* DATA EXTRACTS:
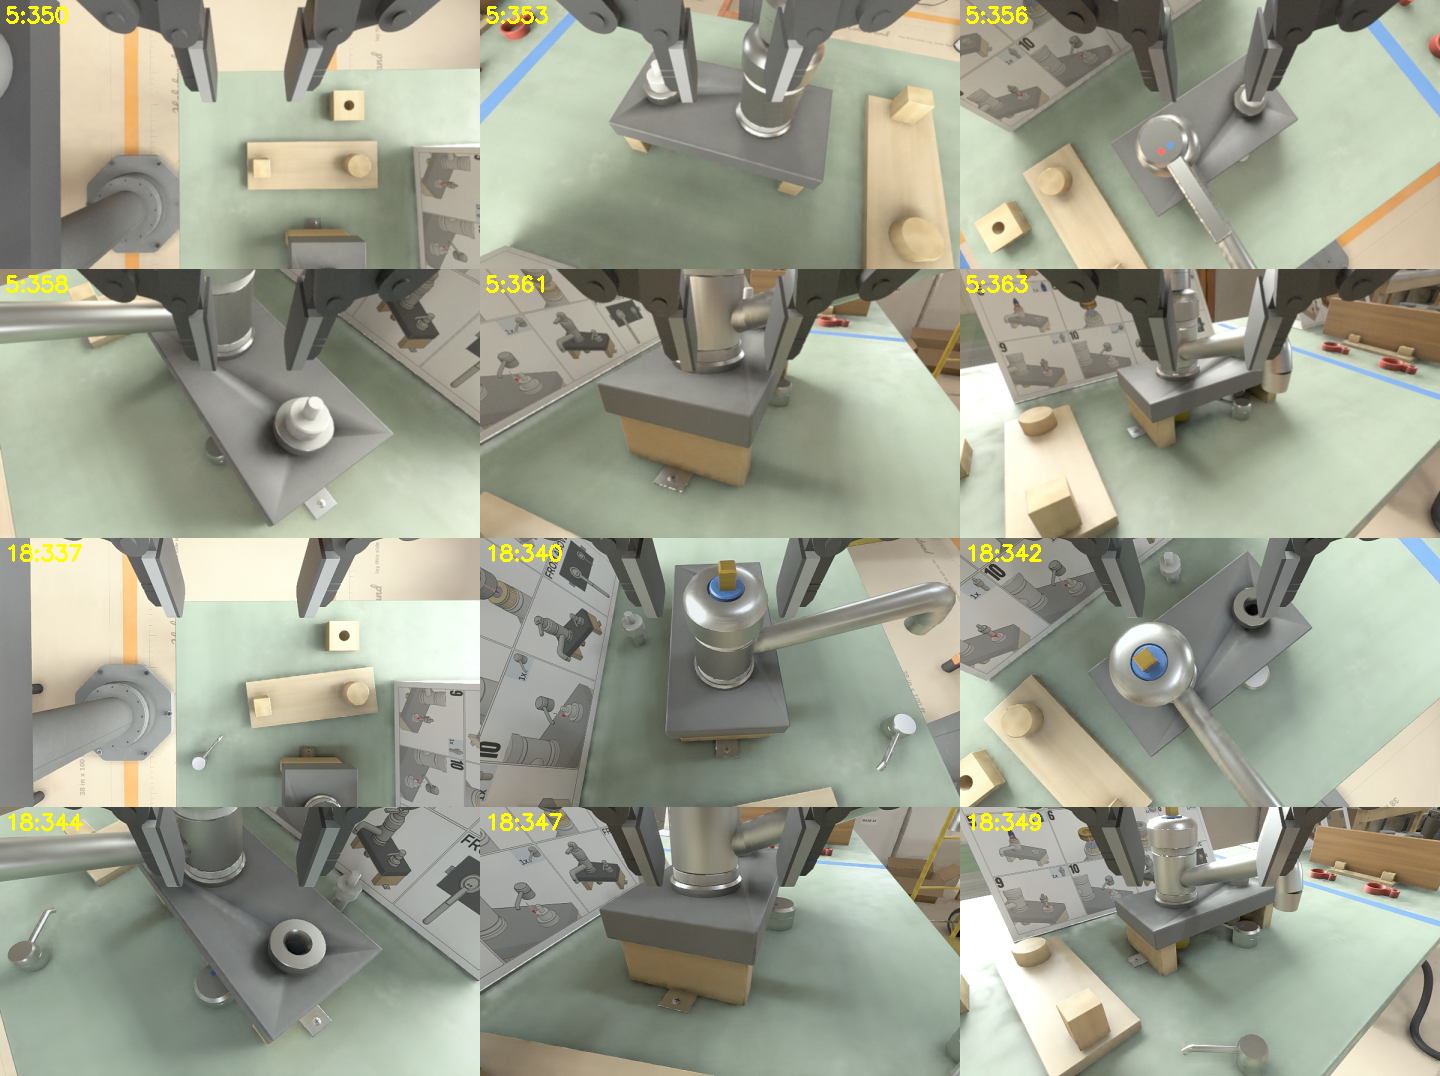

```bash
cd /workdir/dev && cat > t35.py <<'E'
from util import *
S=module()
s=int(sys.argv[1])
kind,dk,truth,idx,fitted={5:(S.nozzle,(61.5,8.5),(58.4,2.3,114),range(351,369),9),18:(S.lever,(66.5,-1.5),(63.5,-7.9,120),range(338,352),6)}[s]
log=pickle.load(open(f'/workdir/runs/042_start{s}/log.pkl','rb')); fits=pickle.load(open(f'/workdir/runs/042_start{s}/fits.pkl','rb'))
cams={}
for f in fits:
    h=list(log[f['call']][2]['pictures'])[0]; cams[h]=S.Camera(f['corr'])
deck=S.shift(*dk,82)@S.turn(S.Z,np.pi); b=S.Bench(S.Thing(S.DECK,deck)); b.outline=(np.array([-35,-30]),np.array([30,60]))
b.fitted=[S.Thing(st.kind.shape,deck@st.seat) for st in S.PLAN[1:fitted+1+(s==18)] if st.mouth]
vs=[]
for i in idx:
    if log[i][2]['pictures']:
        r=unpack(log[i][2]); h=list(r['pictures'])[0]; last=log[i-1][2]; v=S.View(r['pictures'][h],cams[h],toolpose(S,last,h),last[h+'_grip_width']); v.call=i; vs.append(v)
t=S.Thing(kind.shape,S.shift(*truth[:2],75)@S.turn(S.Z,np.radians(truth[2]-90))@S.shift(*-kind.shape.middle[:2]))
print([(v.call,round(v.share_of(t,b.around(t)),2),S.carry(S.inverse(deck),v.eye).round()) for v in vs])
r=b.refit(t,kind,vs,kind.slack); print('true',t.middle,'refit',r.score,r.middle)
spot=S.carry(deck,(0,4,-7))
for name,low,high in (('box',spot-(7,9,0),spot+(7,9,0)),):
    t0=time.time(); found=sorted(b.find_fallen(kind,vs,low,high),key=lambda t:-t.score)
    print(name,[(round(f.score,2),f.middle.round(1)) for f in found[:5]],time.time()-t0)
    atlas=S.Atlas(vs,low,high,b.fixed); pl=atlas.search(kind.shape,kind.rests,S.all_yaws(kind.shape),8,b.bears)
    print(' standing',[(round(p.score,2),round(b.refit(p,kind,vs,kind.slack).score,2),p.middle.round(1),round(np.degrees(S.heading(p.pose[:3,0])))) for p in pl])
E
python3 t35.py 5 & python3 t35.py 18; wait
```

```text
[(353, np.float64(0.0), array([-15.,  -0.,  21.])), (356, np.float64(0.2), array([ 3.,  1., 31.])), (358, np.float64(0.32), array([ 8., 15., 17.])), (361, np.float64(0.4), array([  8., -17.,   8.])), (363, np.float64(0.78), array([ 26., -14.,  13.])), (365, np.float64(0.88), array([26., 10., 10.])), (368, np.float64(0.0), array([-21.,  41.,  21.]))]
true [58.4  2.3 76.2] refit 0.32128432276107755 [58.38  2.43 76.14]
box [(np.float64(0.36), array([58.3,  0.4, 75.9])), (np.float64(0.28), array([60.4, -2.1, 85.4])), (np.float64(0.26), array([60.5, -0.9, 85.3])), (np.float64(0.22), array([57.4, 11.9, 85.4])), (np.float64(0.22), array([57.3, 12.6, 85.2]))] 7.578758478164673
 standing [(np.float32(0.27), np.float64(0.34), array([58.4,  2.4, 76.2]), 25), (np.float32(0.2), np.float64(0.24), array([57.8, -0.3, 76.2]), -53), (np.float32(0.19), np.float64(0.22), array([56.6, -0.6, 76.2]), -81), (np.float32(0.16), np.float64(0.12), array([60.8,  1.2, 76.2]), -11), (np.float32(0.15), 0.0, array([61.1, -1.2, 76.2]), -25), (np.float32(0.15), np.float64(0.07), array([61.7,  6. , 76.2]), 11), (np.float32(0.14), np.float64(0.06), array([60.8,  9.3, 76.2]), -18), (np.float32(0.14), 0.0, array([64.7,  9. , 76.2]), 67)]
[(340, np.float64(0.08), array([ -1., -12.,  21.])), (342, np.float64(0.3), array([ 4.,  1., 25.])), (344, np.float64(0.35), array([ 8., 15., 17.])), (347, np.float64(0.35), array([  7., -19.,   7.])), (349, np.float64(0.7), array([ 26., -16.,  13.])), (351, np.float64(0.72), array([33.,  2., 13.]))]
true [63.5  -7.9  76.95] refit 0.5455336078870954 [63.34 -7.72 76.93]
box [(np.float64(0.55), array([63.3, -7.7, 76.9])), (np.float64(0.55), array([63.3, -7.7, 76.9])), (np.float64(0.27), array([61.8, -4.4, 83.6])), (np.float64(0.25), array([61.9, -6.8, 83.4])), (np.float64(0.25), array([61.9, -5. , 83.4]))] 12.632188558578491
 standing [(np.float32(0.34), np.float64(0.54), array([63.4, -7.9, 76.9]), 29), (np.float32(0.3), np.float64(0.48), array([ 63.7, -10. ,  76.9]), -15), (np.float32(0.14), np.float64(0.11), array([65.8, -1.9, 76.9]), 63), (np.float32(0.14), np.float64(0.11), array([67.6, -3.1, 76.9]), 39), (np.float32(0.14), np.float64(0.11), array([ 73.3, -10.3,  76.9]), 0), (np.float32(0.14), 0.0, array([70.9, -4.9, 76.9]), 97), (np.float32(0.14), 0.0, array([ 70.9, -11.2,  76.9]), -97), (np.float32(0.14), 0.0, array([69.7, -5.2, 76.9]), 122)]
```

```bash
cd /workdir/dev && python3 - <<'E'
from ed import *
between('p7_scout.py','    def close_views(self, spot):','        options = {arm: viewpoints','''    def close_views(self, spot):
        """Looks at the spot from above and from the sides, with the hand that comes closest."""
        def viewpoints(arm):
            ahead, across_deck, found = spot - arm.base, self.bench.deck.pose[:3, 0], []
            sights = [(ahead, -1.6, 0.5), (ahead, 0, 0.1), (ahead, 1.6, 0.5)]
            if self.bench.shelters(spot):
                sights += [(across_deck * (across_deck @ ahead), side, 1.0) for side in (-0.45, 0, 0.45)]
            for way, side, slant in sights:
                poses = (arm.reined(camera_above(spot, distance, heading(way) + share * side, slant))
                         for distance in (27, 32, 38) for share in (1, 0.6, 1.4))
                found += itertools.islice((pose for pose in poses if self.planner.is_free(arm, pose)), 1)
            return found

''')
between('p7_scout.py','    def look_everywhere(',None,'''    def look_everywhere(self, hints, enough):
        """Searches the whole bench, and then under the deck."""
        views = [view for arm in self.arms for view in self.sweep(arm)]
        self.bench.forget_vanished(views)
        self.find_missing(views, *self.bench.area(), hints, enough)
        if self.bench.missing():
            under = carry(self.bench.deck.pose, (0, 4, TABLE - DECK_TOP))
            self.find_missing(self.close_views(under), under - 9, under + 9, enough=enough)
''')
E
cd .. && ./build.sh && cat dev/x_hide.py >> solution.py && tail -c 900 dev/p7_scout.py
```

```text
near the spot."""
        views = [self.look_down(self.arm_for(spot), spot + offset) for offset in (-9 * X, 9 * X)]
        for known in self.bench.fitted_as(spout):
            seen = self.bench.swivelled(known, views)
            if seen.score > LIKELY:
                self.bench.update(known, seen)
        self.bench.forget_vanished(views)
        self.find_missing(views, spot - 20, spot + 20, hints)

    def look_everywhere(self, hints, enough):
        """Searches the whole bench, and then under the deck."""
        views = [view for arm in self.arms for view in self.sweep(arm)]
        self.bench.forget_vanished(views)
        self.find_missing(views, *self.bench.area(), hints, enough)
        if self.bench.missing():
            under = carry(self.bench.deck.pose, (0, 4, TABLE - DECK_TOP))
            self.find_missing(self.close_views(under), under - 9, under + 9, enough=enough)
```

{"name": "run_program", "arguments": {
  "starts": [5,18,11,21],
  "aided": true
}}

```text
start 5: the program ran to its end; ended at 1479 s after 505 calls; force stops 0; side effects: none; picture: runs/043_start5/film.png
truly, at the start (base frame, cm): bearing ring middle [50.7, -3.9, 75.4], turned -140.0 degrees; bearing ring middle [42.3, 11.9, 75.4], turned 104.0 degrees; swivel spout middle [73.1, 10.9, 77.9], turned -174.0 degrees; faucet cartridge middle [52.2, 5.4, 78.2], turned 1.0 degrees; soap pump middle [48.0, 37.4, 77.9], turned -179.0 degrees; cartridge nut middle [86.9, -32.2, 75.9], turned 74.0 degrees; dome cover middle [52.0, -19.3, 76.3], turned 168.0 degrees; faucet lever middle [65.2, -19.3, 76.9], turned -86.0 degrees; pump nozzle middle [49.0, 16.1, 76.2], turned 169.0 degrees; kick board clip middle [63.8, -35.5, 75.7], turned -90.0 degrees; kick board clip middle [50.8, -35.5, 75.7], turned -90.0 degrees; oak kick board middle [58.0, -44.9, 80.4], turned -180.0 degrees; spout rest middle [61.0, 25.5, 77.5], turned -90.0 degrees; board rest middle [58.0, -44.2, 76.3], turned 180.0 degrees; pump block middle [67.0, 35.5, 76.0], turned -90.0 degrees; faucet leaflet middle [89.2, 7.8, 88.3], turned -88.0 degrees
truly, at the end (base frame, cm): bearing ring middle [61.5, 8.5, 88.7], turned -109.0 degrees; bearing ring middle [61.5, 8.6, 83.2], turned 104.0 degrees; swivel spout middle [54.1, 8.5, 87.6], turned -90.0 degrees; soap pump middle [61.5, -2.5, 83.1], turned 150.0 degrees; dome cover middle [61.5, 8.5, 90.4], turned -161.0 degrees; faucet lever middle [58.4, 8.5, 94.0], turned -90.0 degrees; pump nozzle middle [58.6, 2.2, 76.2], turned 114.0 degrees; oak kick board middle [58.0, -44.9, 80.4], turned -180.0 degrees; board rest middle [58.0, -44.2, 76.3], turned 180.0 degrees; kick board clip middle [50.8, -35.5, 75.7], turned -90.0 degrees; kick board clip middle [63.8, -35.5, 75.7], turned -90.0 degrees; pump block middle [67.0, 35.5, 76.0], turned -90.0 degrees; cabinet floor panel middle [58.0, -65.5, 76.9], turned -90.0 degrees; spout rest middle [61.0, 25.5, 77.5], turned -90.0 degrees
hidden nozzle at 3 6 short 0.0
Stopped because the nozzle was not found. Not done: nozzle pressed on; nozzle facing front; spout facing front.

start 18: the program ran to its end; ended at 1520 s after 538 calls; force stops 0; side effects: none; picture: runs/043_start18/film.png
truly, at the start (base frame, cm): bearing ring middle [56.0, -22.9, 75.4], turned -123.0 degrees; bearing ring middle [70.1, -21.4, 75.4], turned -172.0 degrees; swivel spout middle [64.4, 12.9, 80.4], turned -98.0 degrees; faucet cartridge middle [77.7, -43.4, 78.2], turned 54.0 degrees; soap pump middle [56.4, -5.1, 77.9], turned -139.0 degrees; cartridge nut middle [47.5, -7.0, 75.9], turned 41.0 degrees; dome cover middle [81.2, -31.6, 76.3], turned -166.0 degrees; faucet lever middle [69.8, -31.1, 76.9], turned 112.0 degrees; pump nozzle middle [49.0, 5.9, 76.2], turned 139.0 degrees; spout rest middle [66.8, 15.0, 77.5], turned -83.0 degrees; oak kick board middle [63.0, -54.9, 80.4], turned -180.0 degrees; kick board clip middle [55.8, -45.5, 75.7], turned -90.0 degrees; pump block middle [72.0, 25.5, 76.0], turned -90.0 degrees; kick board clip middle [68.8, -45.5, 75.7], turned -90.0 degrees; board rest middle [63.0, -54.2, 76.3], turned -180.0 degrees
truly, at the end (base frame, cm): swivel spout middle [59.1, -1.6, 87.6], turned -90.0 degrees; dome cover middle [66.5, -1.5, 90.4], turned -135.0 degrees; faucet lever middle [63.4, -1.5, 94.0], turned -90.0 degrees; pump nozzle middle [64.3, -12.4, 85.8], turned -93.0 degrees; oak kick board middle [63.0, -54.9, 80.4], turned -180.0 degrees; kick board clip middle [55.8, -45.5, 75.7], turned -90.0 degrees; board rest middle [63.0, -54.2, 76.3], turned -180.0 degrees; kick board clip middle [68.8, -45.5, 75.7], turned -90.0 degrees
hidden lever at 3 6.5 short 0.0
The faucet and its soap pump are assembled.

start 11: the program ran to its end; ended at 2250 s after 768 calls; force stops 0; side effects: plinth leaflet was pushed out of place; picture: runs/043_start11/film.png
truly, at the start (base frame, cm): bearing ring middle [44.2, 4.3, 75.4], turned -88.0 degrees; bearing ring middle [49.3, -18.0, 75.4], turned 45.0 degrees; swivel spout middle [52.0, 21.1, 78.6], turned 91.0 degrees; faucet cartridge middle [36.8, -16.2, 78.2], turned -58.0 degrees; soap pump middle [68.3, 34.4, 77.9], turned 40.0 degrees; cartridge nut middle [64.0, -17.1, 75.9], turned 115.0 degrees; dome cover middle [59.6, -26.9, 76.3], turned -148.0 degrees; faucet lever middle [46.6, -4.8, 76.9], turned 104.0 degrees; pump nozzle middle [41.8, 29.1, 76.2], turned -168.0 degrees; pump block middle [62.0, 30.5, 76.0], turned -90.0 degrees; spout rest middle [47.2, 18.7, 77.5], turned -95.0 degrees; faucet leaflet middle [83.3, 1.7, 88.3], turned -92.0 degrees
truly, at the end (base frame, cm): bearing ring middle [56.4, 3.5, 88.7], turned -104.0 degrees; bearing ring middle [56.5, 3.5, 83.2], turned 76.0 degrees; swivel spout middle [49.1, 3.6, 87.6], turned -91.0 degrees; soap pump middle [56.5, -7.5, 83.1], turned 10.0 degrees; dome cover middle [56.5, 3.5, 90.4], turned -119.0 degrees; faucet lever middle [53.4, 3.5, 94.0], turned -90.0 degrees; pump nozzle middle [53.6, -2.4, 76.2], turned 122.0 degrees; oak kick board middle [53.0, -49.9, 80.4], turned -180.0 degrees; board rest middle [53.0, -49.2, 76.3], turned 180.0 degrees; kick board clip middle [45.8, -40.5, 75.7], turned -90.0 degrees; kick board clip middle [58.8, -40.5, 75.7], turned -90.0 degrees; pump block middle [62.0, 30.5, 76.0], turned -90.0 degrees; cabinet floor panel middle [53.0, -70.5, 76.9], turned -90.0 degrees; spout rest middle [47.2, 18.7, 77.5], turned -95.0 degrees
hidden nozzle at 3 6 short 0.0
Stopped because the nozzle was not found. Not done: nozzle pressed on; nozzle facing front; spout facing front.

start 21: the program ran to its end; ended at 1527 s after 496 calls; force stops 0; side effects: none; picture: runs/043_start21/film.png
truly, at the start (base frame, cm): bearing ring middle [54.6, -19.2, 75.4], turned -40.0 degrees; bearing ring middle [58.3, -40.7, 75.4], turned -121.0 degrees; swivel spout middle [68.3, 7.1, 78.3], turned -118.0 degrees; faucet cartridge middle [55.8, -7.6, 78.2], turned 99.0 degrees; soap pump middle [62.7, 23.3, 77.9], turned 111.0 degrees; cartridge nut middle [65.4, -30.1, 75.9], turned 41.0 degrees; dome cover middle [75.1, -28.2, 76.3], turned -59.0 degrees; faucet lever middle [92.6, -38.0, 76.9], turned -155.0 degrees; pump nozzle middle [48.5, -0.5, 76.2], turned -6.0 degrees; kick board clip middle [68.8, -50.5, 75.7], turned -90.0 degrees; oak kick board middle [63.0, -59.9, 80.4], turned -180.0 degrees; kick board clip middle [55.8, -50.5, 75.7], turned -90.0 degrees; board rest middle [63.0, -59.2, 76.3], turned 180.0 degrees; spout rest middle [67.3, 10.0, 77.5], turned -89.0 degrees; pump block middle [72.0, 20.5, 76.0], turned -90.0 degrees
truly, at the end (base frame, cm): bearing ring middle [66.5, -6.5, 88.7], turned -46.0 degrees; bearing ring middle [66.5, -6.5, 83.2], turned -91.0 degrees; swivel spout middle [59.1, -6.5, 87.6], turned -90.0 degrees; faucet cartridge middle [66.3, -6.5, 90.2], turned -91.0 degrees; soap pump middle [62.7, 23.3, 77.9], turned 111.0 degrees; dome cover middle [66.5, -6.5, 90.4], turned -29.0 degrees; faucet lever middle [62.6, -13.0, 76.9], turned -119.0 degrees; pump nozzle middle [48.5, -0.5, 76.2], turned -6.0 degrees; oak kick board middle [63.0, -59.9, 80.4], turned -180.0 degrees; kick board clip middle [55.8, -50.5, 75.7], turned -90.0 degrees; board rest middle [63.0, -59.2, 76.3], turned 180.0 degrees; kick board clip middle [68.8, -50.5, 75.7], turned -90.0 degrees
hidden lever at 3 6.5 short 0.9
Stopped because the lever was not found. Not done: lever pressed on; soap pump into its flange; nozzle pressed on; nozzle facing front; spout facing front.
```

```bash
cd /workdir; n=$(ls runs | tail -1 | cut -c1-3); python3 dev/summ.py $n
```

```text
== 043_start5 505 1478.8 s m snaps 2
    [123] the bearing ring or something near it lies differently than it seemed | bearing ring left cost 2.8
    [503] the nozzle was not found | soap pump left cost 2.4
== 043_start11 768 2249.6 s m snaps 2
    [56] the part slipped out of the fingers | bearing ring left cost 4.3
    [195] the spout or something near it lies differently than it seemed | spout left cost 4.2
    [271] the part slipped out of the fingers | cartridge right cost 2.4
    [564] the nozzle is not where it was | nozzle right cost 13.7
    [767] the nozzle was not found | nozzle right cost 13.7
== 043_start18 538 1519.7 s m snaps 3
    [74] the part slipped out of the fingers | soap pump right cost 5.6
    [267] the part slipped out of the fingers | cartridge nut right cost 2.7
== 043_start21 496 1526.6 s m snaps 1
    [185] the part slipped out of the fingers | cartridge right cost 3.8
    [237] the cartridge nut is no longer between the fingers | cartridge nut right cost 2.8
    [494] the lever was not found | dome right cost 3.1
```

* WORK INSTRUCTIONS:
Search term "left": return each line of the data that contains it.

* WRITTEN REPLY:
    [123] the bearing ring or something near it lies differently than it seemed | bearing ring left cost 2.8
    [503] the nozzle was not found | soap pump left cost 2.4
    [56] the part slipped out of the fingers | bearing ring left cost 4.3
    [195] the spout or something near it lies differently than it seemed | spout left cost 4.2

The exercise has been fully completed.